Titanium knives – the cutting edge of the titanium technology

Titanium knives first appeared as alternative material for diving knives. Titanium corrosion resistance to saltwater was especially attractive for the field manufacturers that discovered a previous unknown and potentially invaluable possibility to fulfill divers’ increased demands for reliable tools.

Titanium toughness made also a perfect fit for the particular jobs that were taken underwater – cutting strong lines, breaking wood elements hardened by the prolonged saltwater exposure, going through coral pieces or sea-life shells. Among the largest first consumers were the Navy Seals. Besides the advantages that were appealing to all the scuba-divers hearts, military personnel also needed the non-magnetic properties of titanium that helped them a lot when dealing with the sea-mines they encountered. Titanium was also a well-known material for the military industry which definitely made things a lot easier with the purchasing department of the department of defense.

Titanium knives used for diving are amongst the few consumer products that are made entirely out of titanium or titanium alloys. Beta alloys are preferred due to the superior toughness they posses, compared to the other titanium alloys. It is not uncommon for the manufacturers to use special treatments in order to enhance titanium “natural” properties. There really isn’t much room for anything else because of the unforgiving environment where they are primarily used. Any compromise made is likely to manifest itself rather sooner than later.

Titanium knives blades extend well beyond the visible part, inside the handle. The handle, if not made entirely out of titanium itself, is carved out of composite materials strong and corrosion resistant enough to withstand the ocean’s power, supported by titanium bolts and fasteners.

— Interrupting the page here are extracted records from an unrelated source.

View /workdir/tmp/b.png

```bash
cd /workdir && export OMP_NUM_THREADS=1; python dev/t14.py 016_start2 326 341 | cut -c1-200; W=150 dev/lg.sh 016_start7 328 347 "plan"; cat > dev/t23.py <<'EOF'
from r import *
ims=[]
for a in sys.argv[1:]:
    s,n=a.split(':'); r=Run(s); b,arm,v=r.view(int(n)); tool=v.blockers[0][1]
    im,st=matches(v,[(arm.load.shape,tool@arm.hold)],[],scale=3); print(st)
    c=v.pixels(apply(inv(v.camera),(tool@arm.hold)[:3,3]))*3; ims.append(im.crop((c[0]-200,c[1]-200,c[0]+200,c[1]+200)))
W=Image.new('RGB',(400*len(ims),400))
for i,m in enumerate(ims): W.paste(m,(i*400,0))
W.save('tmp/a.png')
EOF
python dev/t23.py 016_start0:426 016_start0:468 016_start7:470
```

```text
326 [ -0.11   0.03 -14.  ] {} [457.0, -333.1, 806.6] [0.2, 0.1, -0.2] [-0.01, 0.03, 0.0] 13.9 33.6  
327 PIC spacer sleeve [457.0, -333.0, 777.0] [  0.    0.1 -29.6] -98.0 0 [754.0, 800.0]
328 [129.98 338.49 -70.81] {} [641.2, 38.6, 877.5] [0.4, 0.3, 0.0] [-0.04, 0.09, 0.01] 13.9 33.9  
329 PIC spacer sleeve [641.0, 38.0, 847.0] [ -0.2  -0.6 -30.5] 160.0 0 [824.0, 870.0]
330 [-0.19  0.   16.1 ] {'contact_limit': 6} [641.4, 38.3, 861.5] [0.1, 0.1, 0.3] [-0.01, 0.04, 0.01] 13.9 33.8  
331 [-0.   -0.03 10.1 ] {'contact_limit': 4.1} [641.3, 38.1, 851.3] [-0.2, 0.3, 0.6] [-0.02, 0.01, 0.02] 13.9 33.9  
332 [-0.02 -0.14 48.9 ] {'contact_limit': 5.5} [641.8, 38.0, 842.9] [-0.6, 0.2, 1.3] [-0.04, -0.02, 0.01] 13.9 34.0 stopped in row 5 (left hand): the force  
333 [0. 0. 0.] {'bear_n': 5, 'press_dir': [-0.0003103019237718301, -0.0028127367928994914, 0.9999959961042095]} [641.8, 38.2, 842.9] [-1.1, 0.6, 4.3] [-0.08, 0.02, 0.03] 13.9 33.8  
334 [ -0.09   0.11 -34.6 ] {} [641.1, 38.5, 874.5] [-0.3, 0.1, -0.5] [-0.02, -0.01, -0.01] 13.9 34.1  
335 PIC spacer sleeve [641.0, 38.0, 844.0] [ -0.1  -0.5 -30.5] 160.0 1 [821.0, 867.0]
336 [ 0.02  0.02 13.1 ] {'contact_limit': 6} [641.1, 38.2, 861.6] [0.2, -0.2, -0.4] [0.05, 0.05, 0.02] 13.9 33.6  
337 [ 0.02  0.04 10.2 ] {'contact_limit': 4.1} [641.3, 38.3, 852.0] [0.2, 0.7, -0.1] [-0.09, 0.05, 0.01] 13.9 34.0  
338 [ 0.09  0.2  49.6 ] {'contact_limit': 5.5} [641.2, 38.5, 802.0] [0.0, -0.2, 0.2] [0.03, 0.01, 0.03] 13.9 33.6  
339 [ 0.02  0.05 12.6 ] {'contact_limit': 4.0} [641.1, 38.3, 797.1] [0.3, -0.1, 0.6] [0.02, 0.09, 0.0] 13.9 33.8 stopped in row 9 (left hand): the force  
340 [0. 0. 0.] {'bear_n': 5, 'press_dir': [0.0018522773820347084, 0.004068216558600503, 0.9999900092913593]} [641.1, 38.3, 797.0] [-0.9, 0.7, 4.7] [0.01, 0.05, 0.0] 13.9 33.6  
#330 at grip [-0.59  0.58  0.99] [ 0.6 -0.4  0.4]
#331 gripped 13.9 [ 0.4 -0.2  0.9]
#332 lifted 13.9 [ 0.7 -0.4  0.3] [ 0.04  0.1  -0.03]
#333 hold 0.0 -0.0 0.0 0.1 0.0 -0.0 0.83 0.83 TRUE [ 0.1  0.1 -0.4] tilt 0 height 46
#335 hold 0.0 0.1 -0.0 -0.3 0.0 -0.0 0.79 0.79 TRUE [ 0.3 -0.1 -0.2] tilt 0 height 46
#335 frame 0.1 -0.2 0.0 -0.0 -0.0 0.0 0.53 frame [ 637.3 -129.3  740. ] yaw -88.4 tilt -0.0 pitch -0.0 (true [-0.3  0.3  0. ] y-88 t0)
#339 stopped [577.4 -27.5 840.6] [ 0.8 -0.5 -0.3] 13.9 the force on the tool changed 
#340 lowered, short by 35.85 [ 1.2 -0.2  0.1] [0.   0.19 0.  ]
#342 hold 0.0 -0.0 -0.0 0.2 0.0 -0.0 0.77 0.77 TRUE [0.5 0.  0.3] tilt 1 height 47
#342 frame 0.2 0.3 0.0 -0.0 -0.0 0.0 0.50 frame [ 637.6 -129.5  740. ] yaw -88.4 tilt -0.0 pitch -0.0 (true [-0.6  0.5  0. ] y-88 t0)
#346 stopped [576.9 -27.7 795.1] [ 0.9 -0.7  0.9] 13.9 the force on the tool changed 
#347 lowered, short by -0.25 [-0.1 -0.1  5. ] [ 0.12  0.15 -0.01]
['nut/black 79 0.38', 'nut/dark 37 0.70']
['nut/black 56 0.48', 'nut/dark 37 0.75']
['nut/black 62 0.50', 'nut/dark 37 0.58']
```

Due to the initial and lasting market success of diving titanium knives, other type of knives were produced and marketed, but usually is just a common situation were titanium is used mostly for its PR value, rather than its intrinsic qualities. There are certain advantages for a titanium knife used mostly for cooking, such as longer lifetime of the cutting edge and the practical lack for maintenance that other materials require to preserve their initial state for a long time. However, generally these don’t justify the higher price tag that is attached to all of the titanium products.

Titanium knives may still provide a good solution for those situations where its advantages are put to good use. We’re talking about the instances when knives are not going to get proper care and cleaning - camping, hunting, and fishing. Contrary to what many people think, even high quality high-carbon, stainless steel is susceptible to rust if it’s not properly and regularly cleaned. Titanium blade, even if you just wipe it off on your fishing vest or just swish it in a stream and toss it into your pack, will never rust and always be pristinely clean. An accidental drop on a hard, ceramic floor guarantees a good chance for a blade of snapping in half or having the cutting edge shatter.

These will never happen to a titanium blade. A more economical solution is to use titanium coating on a cheaper knife core that offers all the benefits of titanium, but dramatically lowers the price, down to tens of dollars instead of hundreds.